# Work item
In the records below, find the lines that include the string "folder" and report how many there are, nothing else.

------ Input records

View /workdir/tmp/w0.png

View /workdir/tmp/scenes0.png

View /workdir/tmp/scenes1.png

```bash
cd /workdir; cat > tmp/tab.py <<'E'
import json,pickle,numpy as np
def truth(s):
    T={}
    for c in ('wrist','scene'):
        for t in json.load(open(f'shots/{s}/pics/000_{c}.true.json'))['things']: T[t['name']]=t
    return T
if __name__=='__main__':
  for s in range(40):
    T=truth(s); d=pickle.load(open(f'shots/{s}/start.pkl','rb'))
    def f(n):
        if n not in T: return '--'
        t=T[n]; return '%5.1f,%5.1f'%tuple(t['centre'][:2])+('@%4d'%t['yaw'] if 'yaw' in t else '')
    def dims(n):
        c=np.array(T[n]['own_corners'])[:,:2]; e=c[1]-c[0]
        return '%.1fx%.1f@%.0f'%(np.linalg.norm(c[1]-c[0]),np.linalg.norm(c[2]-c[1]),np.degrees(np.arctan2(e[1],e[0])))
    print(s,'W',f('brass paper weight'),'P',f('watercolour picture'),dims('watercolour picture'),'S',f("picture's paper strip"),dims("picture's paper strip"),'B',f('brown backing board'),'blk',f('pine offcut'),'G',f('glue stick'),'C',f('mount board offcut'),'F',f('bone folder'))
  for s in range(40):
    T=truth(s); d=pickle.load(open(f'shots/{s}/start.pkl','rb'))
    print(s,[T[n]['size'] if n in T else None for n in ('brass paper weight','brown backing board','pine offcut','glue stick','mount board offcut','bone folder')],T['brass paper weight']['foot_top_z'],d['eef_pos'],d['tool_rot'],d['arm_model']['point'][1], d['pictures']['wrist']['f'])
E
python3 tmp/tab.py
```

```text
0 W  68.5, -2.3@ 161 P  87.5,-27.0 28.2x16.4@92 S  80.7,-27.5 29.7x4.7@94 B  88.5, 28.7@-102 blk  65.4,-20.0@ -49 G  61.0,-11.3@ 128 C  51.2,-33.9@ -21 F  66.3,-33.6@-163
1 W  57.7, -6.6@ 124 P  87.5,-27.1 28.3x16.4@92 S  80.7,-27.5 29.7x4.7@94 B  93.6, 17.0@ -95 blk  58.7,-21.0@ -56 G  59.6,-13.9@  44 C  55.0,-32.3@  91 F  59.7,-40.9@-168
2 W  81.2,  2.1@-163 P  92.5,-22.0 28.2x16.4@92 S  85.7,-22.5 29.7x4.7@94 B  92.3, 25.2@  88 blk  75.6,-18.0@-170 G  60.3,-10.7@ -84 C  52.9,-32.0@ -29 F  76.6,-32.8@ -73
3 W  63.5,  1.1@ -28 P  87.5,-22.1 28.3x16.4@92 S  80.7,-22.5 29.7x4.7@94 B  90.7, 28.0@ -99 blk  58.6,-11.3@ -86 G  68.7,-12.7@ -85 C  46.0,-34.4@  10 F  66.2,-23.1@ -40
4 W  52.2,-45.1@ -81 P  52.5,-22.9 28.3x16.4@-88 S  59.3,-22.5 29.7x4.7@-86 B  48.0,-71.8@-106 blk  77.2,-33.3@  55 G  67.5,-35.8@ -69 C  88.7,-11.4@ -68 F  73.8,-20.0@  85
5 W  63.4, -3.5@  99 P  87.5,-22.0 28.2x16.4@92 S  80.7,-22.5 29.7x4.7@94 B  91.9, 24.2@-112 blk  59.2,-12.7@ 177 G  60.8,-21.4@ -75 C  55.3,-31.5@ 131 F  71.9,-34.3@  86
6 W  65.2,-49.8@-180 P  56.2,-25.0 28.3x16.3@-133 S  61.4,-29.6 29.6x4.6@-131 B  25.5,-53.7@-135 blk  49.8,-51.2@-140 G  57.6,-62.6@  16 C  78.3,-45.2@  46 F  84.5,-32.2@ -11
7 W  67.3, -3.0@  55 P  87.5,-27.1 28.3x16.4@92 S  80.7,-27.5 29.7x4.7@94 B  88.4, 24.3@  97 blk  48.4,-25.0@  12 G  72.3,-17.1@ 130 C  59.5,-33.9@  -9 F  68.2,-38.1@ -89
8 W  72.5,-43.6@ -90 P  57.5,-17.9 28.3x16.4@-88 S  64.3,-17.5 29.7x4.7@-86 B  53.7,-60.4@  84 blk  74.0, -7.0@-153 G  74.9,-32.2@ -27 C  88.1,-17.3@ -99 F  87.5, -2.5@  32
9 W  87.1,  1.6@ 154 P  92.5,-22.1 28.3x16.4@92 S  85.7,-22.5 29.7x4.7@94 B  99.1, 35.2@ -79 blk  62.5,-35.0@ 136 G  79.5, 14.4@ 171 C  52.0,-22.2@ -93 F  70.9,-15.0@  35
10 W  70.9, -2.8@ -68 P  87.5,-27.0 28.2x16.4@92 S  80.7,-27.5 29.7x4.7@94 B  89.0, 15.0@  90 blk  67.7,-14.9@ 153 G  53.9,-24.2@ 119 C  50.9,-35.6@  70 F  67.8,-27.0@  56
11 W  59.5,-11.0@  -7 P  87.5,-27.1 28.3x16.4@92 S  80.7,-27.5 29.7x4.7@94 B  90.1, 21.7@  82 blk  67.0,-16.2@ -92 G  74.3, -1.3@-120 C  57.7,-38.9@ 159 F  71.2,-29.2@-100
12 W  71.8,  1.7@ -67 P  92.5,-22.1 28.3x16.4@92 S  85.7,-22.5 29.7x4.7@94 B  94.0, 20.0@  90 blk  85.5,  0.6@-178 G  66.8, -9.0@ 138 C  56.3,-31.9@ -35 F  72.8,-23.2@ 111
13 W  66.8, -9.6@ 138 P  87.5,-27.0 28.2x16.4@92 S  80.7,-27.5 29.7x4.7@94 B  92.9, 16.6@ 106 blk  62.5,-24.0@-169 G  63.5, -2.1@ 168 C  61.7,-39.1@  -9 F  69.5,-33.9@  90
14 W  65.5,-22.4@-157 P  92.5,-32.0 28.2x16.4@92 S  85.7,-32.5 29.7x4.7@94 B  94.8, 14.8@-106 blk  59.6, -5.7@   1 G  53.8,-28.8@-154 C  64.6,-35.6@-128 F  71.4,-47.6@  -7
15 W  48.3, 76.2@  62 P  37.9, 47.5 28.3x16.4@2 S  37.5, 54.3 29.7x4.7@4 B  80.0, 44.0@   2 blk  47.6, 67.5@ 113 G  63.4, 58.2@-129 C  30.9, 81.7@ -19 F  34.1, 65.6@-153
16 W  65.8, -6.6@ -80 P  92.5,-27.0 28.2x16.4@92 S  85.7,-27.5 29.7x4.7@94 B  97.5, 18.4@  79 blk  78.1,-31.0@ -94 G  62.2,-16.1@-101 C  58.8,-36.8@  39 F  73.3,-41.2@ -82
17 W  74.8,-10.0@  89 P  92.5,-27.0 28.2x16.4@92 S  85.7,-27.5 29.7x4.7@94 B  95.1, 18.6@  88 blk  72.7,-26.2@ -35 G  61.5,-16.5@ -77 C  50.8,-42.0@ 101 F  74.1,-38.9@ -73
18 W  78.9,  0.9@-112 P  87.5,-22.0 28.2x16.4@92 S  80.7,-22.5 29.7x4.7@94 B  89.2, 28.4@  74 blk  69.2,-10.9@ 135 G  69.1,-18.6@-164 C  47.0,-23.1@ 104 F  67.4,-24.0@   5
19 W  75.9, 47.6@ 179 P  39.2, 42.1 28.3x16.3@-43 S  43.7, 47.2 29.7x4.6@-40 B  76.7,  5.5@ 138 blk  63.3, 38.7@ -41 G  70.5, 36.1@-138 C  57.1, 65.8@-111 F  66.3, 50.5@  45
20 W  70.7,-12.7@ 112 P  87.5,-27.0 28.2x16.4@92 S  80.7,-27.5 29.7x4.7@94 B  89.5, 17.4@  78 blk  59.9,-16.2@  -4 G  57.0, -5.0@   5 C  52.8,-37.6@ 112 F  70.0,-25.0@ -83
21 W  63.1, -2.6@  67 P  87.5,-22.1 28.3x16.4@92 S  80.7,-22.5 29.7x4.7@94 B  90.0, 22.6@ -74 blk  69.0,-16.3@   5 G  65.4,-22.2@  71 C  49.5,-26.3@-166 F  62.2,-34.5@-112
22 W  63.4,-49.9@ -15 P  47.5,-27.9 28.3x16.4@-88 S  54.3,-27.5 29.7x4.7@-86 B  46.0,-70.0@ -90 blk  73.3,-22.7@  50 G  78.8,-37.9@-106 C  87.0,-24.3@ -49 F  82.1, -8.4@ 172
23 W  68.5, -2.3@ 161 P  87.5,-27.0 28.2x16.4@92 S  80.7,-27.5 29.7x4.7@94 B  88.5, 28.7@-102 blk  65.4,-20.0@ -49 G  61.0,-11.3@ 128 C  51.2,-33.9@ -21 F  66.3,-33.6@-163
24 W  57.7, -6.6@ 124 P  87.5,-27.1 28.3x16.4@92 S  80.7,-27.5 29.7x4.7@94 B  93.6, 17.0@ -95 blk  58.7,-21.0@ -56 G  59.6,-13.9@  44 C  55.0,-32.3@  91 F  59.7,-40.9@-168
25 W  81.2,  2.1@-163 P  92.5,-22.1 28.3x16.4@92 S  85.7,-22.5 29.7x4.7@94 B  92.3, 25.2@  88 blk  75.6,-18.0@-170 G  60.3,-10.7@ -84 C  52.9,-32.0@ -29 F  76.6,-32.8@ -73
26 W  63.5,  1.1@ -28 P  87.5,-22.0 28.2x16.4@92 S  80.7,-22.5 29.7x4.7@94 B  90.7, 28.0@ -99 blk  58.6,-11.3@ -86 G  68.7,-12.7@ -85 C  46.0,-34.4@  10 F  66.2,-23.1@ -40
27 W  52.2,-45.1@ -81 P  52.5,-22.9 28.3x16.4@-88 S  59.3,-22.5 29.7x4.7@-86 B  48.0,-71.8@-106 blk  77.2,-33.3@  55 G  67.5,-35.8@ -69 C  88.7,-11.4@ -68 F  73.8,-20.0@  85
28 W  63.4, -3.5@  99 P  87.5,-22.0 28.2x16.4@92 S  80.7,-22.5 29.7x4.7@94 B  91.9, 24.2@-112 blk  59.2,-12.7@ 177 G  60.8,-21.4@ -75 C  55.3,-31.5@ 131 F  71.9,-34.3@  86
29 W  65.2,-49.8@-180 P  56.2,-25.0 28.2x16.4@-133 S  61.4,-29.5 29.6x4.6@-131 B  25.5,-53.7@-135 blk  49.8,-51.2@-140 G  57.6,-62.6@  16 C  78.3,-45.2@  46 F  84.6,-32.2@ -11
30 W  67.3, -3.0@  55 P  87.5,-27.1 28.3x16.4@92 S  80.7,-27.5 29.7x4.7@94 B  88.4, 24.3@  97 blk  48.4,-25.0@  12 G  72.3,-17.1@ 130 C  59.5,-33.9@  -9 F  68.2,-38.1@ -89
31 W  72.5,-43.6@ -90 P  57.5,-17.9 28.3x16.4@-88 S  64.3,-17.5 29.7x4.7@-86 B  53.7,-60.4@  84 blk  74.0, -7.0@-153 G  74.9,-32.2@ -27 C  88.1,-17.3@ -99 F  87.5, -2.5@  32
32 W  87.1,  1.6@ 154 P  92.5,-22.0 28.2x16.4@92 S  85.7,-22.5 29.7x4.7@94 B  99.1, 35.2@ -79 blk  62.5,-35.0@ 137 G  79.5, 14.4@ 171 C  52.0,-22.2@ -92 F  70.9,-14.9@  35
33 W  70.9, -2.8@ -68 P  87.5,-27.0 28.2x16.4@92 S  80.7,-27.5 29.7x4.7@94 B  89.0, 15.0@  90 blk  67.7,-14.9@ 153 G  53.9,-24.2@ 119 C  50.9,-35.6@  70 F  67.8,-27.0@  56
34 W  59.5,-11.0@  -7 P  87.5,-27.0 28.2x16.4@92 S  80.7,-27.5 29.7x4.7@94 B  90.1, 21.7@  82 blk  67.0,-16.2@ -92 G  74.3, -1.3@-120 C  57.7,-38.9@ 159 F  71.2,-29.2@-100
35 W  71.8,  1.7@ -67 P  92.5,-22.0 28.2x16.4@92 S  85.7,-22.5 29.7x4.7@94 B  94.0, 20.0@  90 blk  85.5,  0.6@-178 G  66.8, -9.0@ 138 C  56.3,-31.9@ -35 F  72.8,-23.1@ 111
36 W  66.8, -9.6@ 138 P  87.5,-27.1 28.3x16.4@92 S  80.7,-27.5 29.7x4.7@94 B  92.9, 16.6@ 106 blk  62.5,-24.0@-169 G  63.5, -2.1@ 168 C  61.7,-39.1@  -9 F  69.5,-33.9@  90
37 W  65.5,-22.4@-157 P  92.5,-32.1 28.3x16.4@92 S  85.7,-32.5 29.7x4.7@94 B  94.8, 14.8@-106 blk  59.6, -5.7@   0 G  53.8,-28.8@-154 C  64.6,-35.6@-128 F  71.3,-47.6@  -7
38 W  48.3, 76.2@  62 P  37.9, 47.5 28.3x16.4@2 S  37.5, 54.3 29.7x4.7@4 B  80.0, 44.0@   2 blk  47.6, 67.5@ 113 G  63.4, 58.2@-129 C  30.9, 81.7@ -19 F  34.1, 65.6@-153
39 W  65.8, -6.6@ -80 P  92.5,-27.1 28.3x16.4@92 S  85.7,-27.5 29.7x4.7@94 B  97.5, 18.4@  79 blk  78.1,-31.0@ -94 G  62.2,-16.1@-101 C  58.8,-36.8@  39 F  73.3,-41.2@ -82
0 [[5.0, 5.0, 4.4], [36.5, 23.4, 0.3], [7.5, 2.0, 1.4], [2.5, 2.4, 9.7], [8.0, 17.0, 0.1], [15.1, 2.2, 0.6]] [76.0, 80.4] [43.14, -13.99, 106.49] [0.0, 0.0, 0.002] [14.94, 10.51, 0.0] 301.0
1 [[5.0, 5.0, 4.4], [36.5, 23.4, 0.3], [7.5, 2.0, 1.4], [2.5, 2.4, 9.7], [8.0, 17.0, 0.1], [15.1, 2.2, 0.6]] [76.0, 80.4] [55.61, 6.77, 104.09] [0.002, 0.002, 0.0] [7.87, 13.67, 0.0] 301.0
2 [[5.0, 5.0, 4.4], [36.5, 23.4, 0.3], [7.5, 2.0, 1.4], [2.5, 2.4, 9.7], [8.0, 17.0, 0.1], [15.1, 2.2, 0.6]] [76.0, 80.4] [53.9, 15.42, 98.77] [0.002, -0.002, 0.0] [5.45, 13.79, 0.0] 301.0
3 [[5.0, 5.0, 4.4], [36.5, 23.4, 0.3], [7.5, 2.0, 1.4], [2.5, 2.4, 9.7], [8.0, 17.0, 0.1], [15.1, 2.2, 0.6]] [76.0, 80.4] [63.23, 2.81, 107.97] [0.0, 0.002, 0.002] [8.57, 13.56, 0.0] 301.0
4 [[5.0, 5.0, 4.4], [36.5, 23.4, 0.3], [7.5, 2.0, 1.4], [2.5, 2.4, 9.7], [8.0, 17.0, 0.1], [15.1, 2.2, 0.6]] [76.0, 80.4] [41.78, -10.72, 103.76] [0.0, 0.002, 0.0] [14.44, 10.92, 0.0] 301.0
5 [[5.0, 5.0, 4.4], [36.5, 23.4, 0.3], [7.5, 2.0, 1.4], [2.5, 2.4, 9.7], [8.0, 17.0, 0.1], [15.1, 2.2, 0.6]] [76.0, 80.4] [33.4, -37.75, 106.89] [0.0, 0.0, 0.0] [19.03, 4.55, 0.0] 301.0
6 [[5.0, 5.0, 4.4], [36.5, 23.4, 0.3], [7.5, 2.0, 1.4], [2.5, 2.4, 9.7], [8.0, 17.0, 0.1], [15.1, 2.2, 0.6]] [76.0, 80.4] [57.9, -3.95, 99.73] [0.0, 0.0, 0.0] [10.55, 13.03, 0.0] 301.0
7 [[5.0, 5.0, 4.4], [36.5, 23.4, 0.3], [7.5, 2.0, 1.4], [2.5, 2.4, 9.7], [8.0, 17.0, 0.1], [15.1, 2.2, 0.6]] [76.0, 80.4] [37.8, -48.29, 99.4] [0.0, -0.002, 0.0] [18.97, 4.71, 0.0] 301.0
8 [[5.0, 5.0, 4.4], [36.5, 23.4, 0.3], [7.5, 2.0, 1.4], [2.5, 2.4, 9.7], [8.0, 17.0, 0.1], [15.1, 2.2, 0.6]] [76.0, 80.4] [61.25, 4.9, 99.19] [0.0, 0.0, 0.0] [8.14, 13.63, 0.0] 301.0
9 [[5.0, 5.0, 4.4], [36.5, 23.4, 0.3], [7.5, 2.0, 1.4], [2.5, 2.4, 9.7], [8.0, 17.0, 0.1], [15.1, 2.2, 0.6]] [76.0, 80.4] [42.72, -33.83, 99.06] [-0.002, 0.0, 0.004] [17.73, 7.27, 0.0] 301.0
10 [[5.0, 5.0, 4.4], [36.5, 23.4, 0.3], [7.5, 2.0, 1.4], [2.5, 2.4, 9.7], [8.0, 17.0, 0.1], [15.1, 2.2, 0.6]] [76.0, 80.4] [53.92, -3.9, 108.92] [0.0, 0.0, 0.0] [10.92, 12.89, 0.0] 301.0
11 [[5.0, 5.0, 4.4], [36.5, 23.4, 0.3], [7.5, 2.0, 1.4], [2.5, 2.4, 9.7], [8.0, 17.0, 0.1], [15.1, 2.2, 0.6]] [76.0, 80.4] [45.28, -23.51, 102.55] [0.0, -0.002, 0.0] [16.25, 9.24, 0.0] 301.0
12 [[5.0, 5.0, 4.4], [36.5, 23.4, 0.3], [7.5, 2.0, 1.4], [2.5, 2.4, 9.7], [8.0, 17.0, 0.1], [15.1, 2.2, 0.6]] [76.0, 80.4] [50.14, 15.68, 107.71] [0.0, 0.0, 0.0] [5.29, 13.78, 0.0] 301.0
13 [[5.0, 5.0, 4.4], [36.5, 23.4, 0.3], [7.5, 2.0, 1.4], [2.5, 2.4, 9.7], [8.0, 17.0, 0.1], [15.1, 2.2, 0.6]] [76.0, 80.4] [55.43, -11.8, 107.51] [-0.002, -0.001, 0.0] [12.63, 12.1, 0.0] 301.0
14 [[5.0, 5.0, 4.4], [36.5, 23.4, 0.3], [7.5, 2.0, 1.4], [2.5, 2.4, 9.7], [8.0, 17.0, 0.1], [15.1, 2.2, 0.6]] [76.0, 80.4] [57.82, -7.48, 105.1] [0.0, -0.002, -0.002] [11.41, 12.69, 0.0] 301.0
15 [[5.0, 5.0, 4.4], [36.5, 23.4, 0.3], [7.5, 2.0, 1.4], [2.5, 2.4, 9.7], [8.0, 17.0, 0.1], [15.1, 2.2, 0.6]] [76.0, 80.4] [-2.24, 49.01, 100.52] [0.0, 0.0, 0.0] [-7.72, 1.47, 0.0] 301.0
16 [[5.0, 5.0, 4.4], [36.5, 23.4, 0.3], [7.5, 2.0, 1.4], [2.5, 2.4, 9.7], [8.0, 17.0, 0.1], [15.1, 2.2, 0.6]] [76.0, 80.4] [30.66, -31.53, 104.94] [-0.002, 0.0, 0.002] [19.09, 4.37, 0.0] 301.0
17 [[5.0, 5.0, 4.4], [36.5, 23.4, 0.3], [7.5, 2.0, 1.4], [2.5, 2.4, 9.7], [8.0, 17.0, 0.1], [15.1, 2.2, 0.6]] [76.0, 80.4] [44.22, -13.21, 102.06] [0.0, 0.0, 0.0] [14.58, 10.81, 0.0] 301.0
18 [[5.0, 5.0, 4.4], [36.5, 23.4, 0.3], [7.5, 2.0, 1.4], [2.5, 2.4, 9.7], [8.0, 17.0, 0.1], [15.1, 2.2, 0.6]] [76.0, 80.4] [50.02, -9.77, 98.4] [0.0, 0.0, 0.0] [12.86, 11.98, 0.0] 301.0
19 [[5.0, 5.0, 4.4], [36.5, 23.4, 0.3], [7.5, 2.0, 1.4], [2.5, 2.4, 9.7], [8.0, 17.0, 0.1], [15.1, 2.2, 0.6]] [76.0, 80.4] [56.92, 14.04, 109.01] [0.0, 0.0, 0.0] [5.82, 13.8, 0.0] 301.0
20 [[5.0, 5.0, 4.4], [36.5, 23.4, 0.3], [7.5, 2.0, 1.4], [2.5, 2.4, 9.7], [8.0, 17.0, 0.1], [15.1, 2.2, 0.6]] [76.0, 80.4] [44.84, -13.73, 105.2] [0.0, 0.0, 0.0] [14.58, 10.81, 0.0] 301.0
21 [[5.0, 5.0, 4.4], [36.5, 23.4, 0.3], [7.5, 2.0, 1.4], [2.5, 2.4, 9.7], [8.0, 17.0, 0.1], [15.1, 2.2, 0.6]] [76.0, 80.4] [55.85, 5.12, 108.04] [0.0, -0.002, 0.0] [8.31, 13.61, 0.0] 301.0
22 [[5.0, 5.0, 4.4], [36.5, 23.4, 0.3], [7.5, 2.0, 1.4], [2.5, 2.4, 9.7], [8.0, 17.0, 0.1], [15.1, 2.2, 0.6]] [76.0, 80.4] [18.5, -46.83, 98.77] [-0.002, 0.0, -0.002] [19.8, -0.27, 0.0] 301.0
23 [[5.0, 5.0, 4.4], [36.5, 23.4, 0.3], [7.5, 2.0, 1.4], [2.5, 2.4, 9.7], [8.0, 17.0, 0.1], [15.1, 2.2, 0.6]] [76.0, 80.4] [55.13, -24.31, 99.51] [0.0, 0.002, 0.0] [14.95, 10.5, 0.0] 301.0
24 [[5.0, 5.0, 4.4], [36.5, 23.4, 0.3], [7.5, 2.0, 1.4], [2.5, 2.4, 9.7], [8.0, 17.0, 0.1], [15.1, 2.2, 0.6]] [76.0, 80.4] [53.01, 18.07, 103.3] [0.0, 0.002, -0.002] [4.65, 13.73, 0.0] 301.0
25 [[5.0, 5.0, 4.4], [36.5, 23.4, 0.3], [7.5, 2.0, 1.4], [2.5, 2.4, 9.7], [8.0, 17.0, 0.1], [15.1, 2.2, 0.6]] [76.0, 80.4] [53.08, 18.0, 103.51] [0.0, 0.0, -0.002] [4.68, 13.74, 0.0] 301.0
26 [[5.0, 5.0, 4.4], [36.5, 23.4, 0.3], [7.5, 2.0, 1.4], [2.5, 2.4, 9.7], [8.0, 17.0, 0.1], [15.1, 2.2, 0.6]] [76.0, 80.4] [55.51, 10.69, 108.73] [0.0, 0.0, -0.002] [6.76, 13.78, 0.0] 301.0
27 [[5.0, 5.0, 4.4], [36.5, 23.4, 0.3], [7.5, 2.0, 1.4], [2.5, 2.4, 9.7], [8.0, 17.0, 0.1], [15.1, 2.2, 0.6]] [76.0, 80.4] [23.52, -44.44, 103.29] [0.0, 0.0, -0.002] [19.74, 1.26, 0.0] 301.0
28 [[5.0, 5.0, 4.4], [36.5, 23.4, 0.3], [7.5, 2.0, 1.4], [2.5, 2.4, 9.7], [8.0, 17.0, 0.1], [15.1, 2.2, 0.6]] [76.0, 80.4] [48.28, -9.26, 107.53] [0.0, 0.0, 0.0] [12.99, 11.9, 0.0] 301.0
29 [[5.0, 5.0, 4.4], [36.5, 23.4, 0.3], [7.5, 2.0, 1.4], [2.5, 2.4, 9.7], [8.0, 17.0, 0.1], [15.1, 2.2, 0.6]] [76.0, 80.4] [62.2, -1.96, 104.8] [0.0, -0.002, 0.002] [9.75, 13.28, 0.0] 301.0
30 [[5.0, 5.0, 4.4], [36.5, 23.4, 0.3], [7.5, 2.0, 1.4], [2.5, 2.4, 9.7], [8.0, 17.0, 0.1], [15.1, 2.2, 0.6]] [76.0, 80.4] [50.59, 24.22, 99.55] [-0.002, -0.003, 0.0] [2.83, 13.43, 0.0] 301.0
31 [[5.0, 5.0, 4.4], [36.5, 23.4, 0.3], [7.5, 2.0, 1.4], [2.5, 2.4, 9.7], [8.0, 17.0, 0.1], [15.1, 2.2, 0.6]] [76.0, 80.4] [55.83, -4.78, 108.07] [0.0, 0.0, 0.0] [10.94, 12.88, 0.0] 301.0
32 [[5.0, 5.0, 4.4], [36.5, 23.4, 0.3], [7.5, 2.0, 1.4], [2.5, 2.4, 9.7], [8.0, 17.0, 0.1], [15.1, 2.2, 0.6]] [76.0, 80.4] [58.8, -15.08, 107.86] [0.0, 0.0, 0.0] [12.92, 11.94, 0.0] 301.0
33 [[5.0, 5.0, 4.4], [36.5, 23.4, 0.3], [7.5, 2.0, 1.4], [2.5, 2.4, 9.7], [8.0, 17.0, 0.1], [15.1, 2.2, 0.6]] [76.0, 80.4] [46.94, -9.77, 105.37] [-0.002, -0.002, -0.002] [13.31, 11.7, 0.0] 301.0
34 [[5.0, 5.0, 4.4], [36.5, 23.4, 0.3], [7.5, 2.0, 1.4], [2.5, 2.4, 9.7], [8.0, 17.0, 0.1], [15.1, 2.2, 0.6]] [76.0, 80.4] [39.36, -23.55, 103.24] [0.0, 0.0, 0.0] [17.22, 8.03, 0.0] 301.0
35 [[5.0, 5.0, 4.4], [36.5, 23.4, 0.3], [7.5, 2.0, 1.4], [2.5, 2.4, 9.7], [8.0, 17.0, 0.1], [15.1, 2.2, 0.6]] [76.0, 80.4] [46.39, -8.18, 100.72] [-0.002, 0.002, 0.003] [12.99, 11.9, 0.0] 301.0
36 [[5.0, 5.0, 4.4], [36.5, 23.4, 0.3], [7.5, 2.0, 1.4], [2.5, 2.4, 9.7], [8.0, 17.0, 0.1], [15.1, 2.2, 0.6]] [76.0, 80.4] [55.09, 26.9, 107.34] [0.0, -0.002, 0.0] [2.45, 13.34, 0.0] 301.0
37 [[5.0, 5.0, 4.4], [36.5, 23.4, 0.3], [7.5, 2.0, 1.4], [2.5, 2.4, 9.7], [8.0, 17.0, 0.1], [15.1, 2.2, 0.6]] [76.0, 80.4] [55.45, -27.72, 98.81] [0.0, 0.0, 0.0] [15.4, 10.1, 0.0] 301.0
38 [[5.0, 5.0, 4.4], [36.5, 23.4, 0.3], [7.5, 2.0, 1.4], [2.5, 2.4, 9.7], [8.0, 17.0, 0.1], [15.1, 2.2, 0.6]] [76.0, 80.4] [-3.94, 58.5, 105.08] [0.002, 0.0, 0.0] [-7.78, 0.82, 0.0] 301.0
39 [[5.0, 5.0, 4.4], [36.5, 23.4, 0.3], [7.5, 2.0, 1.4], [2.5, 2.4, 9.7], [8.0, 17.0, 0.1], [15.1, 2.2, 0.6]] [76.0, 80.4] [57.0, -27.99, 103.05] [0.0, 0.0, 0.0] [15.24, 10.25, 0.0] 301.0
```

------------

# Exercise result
2